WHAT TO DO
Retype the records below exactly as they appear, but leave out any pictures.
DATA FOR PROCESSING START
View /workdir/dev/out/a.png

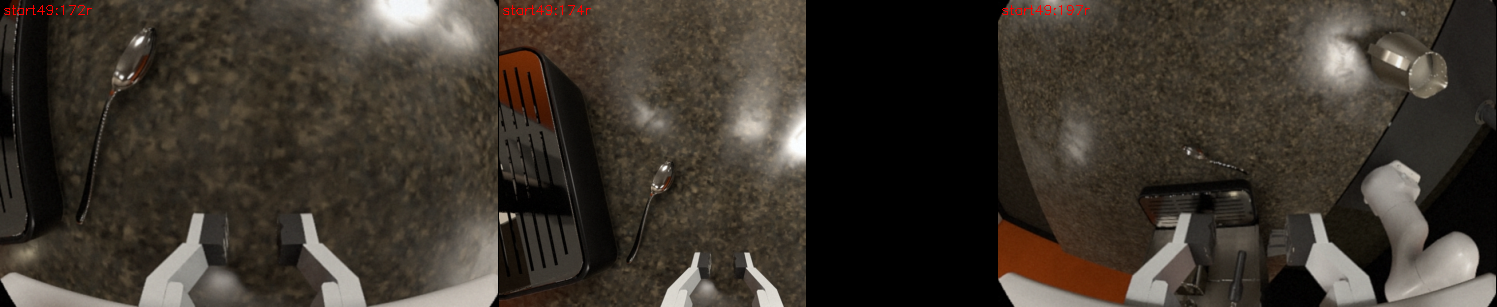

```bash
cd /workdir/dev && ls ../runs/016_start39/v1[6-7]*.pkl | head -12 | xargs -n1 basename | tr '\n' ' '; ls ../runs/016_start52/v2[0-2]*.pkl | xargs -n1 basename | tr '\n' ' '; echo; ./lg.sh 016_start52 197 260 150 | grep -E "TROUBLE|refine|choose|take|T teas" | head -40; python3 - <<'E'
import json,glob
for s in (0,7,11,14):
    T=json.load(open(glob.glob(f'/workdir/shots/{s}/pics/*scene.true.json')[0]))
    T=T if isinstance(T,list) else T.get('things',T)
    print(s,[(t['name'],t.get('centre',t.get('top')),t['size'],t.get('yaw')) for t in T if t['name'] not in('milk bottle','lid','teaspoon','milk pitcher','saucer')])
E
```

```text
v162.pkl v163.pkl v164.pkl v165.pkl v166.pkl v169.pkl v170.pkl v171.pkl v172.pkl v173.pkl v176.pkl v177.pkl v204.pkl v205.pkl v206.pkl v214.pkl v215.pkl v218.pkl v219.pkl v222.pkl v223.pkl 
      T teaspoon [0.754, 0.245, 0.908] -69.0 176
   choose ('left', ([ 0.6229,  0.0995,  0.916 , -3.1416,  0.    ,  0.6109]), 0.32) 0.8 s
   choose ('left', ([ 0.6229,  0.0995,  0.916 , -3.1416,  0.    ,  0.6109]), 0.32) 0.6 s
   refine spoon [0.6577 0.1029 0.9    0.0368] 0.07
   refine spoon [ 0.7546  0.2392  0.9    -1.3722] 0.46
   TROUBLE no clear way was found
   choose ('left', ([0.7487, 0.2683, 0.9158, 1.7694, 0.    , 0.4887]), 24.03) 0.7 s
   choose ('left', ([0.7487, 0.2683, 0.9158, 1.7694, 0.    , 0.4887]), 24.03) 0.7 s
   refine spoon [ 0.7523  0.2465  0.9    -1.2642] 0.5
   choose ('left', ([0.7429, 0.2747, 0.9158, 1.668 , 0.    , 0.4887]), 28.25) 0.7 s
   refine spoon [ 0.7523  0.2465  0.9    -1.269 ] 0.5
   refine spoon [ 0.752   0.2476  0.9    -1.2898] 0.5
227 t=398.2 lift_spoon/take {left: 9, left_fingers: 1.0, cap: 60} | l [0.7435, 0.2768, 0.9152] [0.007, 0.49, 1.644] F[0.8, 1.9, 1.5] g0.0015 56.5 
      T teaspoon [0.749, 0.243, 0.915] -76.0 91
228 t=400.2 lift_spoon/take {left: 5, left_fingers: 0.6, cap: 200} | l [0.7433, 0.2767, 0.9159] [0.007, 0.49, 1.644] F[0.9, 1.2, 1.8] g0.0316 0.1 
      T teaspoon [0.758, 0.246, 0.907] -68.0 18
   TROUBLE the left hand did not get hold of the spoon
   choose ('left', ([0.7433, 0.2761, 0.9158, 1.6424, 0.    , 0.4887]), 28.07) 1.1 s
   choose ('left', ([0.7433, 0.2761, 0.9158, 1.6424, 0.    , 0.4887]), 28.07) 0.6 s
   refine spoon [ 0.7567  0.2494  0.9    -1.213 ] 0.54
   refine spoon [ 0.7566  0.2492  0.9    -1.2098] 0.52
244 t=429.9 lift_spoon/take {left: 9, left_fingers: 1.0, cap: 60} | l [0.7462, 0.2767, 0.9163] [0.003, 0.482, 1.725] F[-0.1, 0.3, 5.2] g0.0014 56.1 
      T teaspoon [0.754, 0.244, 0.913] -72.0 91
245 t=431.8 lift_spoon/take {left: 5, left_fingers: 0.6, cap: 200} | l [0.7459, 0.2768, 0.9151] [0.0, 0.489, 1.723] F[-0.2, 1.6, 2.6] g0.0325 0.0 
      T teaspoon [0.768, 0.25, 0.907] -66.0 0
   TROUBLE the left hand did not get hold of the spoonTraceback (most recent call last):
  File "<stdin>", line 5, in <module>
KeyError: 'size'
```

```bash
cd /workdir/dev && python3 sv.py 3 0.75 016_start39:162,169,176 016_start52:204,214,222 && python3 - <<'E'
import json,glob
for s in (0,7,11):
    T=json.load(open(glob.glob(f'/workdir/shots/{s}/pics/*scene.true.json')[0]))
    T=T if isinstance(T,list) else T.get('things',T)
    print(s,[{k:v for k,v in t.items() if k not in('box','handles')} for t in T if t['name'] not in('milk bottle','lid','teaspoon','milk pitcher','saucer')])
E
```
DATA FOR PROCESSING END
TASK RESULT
View /workdir/dev/out/a.png


```bash
cd /workdir/dev && ls ../runs/016_start39/v1[6-7]*.pkl | head -12 | xargs -n1 basename | tr '\n' ' '; ls ../runs/016_start52/v2[0-2]*.pkl | xargs -n1 basename | tr '\n' ' '; echo; ./lg.sh 016_start52 197 260 150 | grep -E "TROUBLE|refine|choose|take|T teas" | head -40; python3 - <<'E'
import json,glob
for s in (0,7,11,14):
    T=json.load(open(glob.glob(f'/workdir/shots/{s}/pics/*scene.true.json')[0]))
    T=T if isinstance(T,list) else T.get('things',T)
    print(s,[(t['name'],t.get('centre',t.get('top')),t['size'],t.get('yaw')) for t in T if t['name'] not in('milk bottle','lid','teaspoon','milk pitcher','saucer')])
E
```

```text
v162.pkl v163.pkl v164.pkl v165.pkl v166.pkl v169.pkl v170.pkl v171.pkl v172.pkl v173.pkl v176.pkl v177.pkl v204.pkl v205.pkl v206.pkl v214.pkl v215.pkl v218.pkl v219.pkl v222.pkl v223.pkl 
      T teaspoon [0.754, 0.245, 0.908] -69.0 176
   choose ('left', ([ 0.6229,  0.0995,  0.916 , -3.1416,  0.    ,  0.6109]), 0.32) 0.8 s
   choose ('left', ([ 0.6229,  0.0995,  0.916 , -3.1416,  0.    ,  0.6109]), 0.32) 0.6 s
   refine spoon [0.6577 0.1029 0.9    0.0368] 0.07
   refine spoon [ 0.7546  0.2392  0.9    -1.3722] 0.46
   TROUBLE no clear way was found
   choose ('left', ([0.7487, 0.2683, 0.9158, 1.7694, 0.    , 0.4887]), 24.03) 0.7 s
   choose ('left', ([0.7487, 0.2683, 0.9158, 1.7694, 0.    , 0.4887]), 24.03) 0.7 s
   refine spoon [ 0.7523  0.2465  0.9    -1.2642] 0.5
   choose ('left', ([0.7429, 0.2747, 0.9158, 1.668 , 0.    , 0.4887]), 28.25) 0.7 s
   refine spoon [ 0.7523  0.2465  0.9    -1.269 ] 0.5
   refine spoon [ 0.752   0.2476  0.9    -1.2898] 0.5
227 t=398.2 lift_spoon/take {left: 9, left_fingers: 1.0, cap: 60} | l [0.7435, 0.2768, 0.9152] [0.007, 0.49, 1.644] F[0.8, 1.9, 1.5] g0.0015 56.5 
      T teaspoon [0.749, 0.243, 0.915] -76.0 91
228 t=400.2 lift_spoon/take {left: 5, left_fingers: 0.6, cap: 200} | l [0.7433, 0.2767, 0.9159] [0.007, 0.49, 1.644] F[0.9, 1.2, 1.8] g0.0316 0.1 
      T teaspoon [0.758, 0.246, 0.907] -68.0 18
   TROUBLE the left hand did not get hold of the spoon
   choose ('left', ([0.7433, 0.2761, 0.9158, 1.6424, 0.    , 0.4887]), 28.07) 1.1 s
   choose ('left', ([0.7433, 0.2761, 0.9158, 1.6424, 0.    , 0.4887]), 28.07) 0.6 s
   refine spoon [ 0.7567  0.2494  0.9    -1.213 ] 0.54
   refine spoon [ 0.7566  0.2492  0.9    -1.2098] 0.52
244 t=429.9 lift_spoon/take {left: 9, left_fingers: 1.0, cap: 60} | l [0.7462, 0.2767, 0.9163] [0.003, 0.482, 1.725] F[-0.1, 0.3, 5.2] g0.0014 56.1 
      T teaspoon [0.754, 0.244, 0.913] -72.0 91
245 t=431.8 lift_spoon/take {left: 5, left_fingers: 0.6, cap: 200} | l [0.7459, 0.2768, 0.9151] [0.0, 0.489, 1.723] F[-0.2, 1.6, 2.6] g0.0325 0.0 
      T teaspoon [0.768, 0.25, 0.907] -66.0 0
   TROUBLE the left hand did not get hold of the spoonTraceback (most recent call last):
  File "<stdin>", line 5, in <module>
KeyError: 'size'
```

```bash
cd /workdir/dev && python3 sv.py 3 0.75 016_start39:162,169,176 016_start52:204,214,222 && python3 - <<'E'
import json,glob
for s in (0,7,11):
    T=json.load(open(glob.glob(f'/workdir/shots/{s}/pics/*scene.true.json')[0]))
    T=T if isinstance(T,list) else T.get('things',T)
    print(s,[{k:v for k,v in t.items() if k not in('box','handles')} for t in T if t['name'] not in('milk bottle','lid','teaspoon','milk pitcher','saucer')])
E
```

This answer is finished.